‘Lozan'da katolik dinine geçmeyi kabul ettiler’
Emekli Albay Seyfeddin Yılmaz 5 Temmuz 1960 tarihinde yani 27 Mayıs darbesinden çok kısa bir süre sonra Millî Birlik Komitesi Genel Sekreteri Albay M. Şükran Özkaya’ya bir mektup gönderir. CHP’nin geçmiş zulümlerini ve toplumun içine düştüğü acıklı durumu izah eden Albay Yılmaz, darbeyi İnönü’nün planlayıp fiiliyata geçirdiğinden habersiz bir şekilde darbecilerden İnönü ve CHP’nin önünün kesilmesini talep ediyor.
Yeni anayasanın masonlar ve komünistlerce hazırlandığını belirten Yılmaz, büyük bir ümitle dertlerin çaresinin İslam olduğunu haykırıyor. Bir yandan laiklik belâsının tarifini isterken, diğer yandan da Lozan’da Müslüman Türk milletini Katolik yapma taahhüdünde bulunulduğunu belirtiyor. Müslümanların iktidara gelebilmesinin önüne engeller konulduğunu ifade ederek CHP’nin yeniden iktidara gelmesi durumunda ise ülkenin başının belâlardan kurtulmayacağına da dikkat çekiyor.

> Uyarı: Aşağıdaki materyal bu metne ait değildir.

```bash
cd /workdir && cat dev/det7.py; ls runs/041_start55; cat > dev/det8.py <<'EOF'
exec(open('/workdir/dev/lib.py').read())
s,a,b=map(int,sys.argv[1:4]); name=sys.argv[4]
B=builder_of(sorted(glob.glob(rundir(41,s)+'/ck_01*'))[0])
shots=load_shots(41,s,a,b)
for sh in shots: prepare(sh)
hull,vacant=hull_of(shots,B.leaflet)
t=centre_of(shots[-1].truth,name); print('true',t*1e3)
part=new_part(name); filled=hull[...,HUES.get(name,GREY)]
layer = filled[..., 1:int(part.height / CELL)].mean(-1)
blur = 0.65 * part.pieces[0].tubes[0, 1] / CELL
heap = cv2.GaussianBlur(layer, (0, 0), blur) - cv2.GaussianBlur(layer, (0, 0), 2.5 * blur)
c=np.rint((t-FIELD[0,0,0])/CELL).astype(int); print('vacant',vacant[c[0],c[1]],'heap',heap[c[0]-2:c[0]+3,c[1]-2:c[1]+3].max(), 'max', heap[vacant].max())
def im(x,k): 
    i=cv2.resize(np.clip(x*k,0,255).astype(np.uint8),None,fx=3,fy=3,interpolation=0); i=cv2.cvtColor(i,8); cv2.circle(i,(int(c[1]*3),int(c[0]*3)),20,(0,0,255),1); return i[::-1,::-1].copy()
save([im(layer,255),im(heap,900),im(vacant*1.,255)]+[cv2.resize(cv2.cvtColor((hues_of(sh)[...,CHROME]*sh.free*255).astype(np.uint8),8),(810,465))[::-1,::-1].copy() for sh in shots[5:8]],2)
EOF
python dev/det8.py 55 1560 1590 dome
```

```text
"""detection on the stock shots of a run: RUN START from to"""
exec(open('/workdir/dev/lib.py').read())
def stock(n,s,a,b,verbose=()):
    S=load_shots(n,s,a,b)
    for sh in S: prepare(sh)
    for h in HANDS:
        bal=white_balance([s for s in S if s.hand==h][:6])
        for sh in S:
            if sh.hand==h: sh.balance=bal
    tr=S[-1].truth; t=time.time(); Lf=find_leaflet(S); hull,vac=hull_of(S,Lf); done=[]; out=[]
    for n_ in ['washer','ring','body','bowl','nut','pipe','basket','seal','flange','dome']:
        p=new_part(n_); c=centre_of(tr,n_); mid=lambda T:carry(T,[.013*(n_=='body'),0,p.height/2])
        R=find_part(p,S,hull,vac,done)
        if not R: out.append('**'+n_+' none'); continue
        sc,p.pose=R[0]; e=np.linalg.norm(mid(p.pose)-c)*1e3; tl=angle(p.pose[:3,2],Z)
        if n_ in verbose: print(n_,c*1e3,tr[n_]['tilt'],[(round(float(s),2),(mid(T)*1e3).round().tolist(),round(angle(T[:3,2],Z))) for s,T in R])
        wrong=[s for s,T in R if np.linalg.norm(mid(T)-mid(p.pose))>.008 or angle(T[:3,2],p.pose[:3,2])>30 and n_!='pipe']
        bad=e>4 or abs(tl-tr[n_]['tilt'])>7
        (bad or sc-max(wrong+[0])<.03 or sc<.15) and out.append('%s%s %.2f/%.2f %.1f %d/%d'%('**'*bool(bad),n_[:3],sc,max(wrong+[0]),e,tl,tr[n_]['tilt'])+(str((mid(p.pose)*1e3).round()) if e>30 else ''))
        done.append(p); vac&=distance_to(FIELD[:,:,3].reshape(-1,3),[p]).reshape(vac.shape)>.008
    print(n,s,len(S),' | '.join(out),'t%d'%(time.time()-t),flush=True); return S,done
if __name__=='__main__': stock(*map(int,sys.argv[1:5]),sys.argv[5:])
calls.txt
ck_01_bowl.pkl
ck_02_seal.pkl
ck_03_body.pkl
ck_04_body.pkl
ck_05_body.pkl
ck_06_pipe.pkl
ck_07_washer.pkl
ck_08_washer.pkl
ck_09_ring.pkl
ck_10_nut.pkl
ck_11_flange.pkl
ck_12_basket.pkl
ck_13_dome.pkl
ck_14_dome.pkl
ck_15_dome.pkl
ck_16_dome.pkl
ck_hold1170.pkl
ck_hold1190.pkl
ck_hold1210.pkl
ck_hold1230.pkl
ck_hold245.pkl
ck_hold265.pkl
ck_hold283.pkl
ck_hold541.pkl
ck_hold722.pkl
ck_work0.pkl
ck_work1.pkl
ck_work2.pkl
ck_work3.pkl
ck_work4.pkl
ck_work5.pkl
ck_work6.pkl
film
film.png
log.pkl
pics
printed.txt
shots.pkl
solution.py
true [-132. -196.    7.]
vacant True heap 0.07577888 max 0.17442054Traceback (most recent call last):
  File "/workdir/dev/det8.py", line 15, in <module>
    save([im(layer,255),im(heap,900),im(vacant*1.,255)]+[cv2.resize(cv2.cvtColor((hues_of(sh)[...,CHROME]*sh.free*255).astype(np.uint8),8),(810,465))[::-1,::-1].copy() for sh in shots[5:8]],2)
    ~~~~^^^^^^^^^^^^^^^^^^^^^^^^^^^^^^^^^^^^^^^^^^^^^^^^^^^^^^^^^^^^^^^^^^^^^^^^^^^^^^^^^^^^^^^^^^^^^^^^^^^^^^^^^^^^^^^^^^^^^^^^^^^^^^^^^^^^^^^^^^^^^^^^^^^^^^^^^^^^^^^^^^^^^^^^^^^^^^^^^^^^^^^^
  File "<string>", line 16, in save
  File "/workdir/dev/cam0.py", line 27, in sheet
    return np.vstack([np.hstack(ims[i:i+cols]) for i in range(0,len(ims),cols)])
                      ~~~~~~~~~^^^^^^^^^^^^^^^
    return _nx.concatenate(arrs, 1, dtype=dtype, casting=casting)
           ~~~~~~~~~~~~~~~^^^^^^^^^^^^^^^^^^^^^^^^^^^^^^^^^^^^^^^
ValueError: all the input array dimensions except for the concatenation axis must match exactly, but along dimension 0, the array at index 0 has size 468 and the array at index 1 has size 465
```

Mektubu, sadece metin içinde seçilen cümlelerden oluşan ara başlıklar dışında olduğu gibi size sunuyoruz. Osmanlı terbiyesi almış bir subay olduğu belli olan emekli Albayı tanıyan varsa bizimle irtibata geçmesini dileriz. İşte o mektubun tam metni:
Millî Birlik Komitası
Genel Sekreterliği’ne
Sayın kardeşim
ve Meslekdaşım,
5.7.1960 tarihli
Maruzatıma zeyildir:
30 seneden beri gelip geçen iktidar hükümetleri erkânının takip ettikleri din ve mukaddesat düşmanlığı yüzünden umumî ahlâk bozuldu. Kalplerde Allah korkusu olmadığı için Halk ve bilhassa yeni nesil gençleri arasında büyüğüne hürmet, küçüğüne şefkat hissi kalmadı. Üç, beş liralık bir menfaat için en yakın akraba ve sevgili arkadaşının canına kasdetmekten çekinmez oldu. Ufak bir mesele yüzünden anasını, babasını ve öz kardeşlerini öldürenlerin vukuât haberleri günlük gazetelerin başlıca haber sermâyesi oldu. Hırsızlık, uğursuzluk, dolandırıcılık, ırza ve nâmusa tecâvüz vak’aları alelâde bir vukuât hâlini aldı. Esnafta merhamet ve insaf kalmadı. Ne narh dinledi, ne kanun, ne de nizâm. Halkı tutturabildiğine soyup soğana çevirdi. Kara borsa her tarafta aldı yürüdü.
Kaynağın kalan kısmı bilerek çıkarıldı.